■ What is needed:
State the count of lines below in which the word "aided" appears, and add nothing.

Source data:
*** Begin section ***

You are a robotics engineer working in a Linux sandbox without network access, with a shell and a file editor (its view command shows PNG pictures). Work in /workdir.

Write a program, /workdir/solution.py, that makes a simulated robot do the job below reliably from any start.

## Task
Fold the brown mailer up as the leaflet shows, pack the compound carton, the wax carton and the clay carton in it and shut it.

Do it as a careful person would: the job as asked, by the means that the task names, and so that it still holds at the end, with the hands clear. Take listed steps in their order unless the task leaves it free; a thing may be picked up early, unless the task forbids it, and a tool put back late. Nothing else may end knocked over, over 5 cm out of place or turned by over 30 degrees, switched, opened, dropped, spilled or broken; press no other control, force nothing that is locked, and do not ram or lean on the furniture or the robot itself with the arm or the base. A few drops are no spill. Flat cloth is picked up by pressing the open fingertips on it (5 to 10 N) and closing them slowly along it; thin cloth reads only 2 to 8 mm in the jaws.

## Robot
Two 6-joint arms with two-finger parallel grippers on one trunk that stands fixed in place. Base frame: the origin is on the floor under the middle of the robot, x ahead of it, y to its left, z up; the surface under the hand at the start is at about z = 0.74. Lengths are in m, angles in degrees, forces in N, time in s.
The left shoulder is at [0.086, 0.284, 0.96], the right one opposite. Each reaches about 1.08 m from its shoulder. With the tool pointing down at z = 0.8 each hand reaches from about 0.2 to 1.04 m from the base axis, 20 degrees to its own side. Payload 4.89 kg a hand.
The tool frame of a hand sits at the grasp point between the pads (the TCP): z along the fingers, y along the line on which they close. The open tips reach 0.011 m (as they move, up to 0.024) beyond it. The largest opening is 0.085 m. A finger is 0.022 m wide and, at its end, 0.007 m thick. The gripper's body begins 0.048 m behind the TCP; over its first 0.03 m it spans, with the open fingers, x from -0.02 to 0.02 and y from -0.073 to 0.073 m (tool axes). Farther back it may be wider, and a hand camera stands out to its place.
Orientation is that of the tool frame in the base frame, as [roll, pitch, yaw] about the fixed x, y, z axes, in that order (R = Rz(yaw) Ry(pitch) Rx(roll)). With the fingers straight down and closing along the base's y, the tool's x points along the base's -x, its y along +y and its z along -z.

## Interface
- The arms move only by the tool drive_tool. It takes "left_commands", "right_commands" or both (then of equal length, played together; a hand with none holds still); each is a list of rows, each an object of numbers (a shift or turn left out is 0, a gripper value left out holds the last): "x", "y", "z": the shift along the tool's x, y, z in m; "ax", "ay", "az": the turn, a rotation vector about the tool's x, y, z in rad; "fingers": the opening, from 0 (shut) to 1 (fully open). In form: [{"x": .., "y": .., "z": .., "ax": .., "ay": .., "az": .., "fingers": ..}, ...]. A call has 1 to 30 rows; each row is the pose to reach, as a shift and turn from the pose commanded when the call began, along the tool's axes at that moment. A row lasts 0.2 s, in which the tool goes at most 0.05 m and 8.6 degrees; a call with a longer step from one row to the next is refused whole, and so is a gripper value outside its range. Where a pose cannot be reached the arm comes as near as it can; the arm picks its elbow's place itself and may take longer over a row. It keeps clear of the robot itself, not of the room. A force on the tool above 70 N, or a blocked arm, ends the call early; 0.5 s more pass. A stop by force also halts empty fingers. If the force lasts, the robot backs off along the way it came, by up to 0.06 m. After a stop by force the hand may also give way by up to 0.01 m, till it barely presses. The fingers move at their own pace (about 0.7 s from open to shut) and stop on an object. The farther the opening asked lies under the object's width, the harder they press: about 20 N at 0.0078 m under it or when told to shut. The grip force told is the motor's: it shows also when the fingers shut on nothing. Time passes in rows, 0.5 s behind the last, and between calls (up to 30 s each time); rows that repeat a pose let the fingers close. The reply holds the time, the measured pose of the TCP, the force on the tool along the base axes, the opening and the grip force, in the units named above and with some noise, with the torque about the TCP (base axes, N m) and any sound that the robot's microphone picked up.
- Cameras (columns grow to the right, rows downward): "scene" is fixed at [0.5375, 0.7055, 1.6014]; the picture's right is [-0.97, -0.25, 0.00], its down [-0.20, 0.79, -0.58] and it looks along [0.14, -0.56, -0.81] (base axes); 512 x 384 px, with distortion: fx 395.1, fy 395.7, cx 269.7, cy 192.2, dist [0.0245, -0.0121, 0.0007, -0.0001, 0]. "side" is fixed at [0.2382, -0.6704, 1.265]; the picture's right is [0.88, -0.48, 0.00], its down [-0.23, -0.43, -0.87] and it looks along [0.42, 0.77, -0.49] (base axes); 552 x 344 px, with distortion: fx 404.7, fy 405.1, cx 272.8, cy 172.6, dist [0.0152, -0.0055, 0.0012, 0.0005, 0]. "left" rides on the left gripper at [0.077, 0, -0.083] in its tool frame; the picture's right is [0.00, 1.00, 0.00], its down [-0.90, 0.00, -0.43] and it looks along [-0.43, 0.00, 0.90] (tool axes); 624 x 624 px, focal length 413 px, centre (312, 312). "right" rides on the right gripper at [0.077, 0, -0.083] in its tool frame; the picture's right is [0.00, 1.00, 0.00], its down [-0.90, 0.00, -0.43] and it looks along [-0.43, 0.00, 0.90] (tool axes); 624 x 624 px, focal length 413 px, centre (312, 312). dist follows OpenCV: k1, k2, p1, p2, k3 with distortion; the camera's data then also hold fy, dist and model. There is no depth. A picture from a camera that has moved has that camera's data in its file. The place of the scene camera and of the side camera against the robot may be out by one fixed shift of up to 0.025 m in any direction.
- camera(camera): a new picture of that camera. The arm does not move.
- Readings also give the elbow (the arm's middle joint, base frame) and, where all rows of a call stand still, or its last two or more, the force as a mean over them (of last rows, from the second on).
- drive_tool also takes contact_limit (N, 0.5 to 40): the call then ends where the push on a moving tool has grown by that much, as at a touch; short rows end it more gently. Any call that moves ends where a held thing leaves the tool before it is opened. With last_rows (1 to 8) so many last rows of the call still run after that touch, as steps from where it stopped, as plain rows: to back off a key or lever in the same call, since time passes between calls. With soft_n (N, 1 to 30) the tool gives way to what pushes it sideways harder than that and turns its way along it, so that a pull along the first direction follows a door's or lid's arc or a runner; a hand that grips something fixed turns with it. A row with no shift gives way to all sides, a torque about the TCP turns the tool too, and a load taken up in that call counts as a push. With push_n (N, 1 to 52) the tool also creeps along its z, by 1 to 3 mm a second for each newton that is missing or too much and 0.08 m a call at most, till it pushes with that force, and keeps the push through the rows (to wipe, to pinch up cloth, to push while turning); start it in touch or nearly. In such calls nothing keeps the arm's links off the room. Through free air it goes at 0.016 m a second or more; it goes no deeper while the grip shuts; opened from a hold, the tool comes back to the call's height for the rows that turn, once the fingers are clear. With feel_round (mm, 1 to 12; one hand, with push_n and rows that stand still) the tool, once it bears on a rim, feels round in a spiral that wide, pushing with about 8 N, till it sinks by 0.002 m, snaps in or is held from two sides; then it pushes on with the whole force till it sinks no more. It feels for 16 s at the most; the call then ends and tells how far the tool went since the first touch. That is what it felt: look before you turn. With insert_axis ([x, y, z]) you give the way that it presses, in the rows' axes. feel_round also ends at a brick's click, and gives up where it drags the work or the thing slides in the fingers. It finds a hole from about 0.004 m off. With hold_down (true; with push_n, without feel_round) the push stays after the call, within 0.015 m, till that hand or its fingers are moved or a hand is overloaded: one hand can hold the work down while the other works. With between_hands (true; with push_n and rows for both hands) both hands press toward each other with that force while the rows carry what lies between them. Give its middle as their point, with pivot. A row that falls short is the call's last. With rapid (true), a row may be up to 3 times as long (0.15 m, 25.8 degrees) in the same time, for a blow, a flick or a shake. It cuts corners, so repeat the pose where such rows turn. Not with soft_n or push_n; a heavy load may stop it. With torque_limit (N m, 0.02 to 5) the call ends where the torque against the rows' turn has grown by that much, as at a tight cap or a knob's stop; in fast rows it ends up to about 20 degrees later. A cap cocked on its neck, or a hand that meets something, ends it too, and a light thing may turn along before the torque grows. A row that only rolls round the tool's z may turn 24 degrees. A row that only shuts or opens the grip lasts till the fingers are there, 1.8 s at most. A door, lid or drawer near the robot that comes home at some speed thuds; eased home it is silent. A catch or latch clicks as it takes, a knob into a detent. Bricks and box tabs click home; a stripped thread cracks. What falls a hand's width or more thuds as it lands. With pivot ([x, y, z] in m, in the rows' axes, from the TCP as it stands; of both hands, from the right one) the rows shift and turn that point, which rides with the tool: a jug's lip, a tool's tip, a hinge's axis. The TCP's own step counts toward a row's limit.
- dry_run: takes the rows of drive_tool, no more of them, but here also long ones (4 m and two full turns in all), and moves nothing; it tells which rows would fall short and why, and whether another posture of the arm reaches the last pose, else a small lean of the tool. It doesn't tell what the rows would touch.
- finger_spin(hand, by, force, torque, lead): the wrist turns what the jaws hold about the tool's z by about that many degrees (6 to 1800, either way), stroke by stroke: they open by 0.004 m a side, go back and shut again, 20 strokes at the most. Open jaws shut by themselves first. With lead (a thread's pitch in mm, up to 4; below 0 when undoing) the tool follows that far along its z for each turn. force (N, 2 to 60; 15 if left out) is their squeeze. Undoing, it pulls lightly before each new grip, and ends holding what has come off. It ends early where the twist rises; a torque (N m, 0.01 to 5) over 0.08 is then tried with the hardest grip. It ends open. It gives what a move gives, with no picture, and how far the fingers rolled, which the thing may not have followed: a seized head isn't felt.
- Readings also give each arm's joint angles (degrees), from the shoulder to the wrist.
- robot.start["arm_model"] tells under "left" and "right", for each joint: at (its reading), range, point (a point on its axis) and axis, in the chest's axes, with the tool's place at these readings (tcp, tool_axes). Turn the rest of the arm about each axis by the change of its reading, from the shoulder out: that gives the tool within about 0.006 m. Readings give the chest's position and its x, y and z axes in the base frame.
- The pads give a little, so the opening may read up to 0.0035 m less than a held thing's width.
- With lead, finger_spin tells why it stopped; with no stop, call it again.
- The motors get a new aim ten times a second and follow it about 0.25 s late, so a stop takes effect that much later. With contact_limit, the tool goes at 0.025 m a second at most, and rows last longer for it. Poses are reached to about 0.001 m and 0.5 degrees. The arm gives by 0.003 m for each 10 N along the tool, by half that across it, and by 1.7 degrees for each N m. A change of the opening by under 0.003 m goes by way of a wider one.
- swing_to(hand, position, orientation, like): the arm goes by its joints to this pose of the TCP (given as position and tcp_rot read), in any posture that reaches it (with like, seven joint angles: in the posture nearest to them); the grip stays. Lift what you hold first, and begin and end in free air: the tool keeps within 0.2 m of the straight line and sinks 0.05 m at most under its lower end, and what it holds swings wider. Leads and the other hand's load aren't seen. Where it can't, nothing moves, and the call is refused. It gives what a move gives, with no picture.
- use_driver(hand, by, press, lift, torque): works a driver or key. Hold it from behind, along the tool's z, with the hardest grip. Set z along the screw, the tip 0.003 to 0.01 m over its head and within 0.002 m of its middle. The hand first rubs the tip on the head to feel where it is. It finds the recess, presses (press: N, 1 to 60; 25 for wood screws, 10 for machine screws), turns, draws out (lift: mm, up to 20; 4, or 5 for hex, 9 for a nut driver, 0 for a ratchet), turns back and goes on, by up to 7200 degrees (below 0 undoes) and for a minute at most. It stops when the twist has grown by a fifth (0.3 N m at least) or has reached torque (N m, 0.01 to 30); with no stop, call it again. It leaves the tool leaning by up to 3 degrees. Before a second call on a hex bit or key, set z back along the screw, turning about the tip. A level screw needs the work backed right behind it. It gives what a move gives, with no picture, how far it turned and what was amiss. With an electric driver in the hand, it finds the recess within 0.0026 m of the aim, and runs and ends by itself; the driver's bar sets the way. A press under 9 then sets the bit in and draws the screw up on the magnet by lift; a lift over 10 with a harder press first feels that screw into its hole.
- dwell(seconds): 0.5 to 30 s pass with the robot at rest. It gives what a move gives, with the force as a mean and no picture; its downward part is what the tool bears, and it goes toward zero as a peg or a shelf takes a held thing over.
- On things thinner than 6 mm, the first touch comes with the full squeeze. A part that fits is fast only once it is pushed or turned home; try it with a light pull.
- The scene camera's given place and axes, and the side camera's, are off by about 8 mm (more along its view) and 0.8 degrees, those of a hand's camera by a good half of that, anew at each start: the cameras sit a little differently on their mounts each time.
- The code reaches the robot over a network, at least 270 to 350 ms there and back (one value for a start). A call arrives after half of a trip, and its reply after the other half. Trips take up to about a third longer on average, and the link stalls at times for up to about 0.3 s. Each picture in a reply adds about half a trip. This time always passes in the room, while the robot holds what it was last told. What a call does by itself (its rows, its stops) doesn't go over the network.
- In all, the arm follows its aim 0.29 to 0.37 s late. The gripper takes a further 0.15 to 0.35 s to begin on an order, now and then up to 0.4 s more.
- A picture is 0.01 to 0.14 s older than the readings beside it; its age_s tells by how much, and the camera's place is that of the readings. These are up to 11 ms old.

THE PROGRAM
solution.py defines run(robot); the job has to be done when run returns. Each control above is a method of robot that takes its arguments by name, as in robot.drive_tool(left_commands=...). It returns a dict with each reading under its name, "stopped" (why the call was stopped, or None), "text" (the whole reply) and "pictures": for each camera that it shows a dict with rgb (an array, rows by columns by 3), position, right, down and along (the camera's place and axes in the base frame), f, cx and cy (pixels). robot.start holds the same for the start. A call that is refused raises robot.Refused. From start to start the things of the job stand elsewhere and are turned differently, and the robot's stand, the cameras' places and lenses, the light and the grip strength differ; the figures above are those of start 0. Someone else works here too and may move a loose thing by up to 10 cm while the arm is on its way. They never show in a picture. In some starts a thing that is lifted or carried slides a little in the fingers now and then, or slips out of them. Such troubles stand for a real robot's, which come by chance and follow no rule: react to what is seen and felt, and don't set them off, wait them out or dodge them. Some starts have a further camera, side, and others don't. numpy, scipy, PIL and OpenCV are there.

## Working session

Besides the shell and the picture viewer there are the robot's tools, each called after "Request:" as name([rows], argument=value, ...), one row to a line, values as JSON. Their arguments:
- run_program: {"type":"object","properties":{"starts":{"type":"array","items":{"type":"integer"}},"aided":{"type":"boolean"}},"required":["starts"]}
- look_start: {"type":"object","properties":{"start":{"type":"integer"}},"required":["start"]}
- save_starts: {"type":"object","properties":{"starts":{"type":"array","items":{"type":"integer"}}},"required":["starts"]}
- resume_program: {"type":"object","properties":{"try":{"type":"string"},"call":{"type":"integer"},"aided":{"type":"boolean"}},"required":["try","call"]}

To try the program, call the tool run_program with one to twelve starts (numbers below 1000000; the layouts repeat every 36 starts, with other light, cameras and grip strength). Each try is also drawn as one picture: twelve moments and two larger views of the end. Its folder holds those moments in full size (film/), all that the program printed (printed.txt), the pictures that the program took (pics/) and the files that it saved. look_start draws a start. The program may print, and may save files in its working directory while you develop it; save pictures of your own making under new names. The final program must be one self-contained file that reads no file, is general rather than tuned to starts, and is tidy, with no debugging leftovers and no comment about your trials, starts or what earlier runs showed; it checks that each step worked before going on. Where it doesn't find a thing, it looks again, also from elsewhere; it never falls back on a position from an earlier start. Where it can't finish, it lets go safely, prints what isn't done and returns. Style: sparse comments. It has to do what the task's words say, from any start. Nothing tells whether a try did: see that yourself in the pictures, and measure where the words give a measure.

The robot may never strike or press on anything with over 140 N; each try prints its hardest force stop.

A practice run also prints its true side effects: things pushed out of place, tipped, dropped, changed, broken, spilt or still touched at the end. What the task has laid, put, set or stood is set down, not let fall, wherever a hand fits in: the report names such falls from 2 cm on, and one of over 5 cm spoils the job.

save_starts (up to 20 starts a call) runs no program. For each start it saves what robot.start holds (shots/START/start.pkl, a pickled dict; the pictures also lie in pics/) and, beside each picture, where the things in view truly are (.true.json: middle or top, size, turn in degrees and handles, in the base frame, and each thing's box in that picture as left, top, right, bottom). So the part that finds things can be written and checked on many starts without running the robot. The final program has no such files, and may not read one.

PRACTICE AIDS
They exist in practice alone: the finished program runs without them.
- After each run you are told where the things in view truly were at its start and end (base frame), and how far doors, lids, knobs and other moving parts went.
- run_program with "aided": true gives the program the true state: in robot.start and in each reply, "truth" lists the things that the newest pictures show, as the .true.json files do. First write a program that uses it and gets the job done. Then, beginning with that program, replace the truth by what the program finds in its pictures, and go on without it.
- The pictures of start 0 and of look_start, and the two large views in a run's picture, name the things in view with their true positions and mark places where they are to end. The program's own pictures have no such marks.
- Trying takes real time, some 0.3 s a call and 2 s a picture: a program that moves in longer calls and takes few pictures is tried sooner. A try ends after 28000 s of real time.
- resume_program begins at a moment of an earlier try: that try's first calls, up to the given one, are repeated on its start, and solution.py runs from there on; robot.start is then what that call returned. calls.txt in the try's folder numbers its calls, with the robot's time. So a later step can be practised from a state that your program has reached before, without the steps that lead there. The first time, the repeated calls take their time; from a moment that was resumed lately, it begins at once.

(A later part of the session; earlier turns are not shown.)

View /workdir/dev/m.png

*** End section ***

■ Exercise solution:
3